Hell, we haven't even fixed the income disparity between men and women, let alone addressed the issues of equality when talking about race.
i don't get racially profiled and pulled over for driving while white.
I don't have store owners following me around when I'm shopping, because I'm white.
People don't cross the street, or clutch their purse tightly, when they see me approaching
Both sides of this take it to extremes, but don't sit here and pretend everything is hunky dory. And stop blaming Obama for everything, honestly, do you think this is what he intended? Obviously not, this is dividing, not bring people together.
Obama may be a bad president, he may in fact be an idiot, but he's not foolish to think he can win another term on the black / minority vote alone.
Originally posted by OutKast Searcher
reply to post by Dark Ghost
People confuse "white privledge" thinking it should mean that all white people are rich and successfull...and if you can find one example of that not being true...well then "white privledge" must by a myth.

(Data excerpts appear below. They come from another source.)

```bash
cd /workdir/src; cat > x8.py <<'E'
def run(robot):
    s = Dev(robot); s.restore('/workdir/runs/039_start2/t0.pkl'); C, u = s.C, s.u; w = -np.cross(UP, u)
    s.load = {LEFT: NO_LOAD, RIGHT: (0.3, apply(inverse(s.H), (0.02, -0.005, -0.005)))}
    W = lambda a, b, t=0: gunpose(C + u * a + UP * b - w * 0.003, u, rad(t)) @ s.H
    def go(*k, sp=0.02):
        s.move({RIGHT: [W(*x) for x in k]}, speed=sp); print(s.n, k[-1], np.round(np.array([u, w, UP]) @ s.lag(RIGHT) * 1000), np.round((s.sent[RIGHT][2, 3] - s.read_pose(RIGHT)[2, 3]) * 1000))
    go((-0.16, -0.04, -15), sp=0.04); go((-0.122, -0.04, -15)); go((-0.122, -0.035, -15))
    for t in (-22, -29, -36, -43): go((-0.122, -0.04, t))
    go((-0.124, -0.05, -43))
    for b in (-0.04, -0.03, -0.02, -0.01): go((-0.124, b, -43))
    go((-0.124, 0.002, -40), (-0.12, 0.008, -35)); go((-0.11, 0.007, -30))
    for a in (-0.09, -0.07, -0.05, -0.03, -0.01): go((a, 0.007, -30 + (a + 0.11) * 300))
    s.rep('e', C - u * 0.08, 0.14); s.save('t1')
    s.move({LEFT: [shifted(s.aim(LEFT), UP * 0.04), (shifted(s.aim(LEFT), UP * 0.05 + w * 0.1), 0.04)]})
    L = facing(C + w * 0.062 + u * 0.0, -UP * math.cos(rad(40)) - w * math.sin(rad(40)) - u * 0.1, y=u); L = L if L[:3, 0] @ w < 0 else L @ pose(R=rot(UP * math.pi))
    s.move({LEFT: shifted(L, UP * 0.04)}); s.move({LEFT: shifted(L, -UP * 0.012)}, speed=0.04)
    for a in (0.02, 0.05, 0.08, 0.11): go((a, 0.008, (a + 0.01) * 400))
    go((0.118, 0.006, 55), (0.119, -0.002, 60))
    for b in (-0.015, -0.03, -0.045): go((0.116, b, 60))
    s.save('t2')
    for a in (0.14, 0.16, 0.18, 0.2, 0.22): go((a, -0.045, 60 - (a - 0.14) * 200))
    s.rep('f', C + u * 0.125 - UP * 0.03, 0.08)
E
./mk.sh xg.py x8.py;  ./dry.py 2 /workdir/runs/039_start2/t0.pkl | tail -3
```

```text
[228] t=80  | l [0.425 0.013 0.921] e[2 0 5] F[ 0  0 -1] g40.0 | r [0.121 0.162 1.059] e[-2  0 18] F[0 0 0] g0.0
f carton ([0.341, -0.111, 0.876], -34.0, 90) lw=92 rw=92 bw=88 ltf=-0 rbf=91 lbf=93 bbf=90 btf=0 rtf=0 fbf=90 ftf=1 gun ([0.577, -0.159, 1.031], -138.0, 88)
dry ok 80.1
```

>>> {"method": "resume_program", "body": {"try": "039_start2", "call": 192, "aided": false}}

The facts are right there for everyone to see...whites as a group are better off in America than any other group.
Originally posted by Down4Whateva
Lol, do blacks in africa get black plivaledge.
Nope, they get screwed by nonaficans that came in and raped their land for the resources.
Sorry but the good ole boy club is still alive and well in america.
White privaledge is more then a socioeconomic issue.
People like Dr Fancise Crest Welson and Michelle Alexander have good books on the subject.
I will agree that race is used as a way to divid and concure but that dosnt mean we can be dismissive about the role its played in the development of america and the western world.
Originally posted by someguy0083
A white man driving down a predominantly black neighborhood and cops are watching him. It is very unlikely that the white man will be pulled over.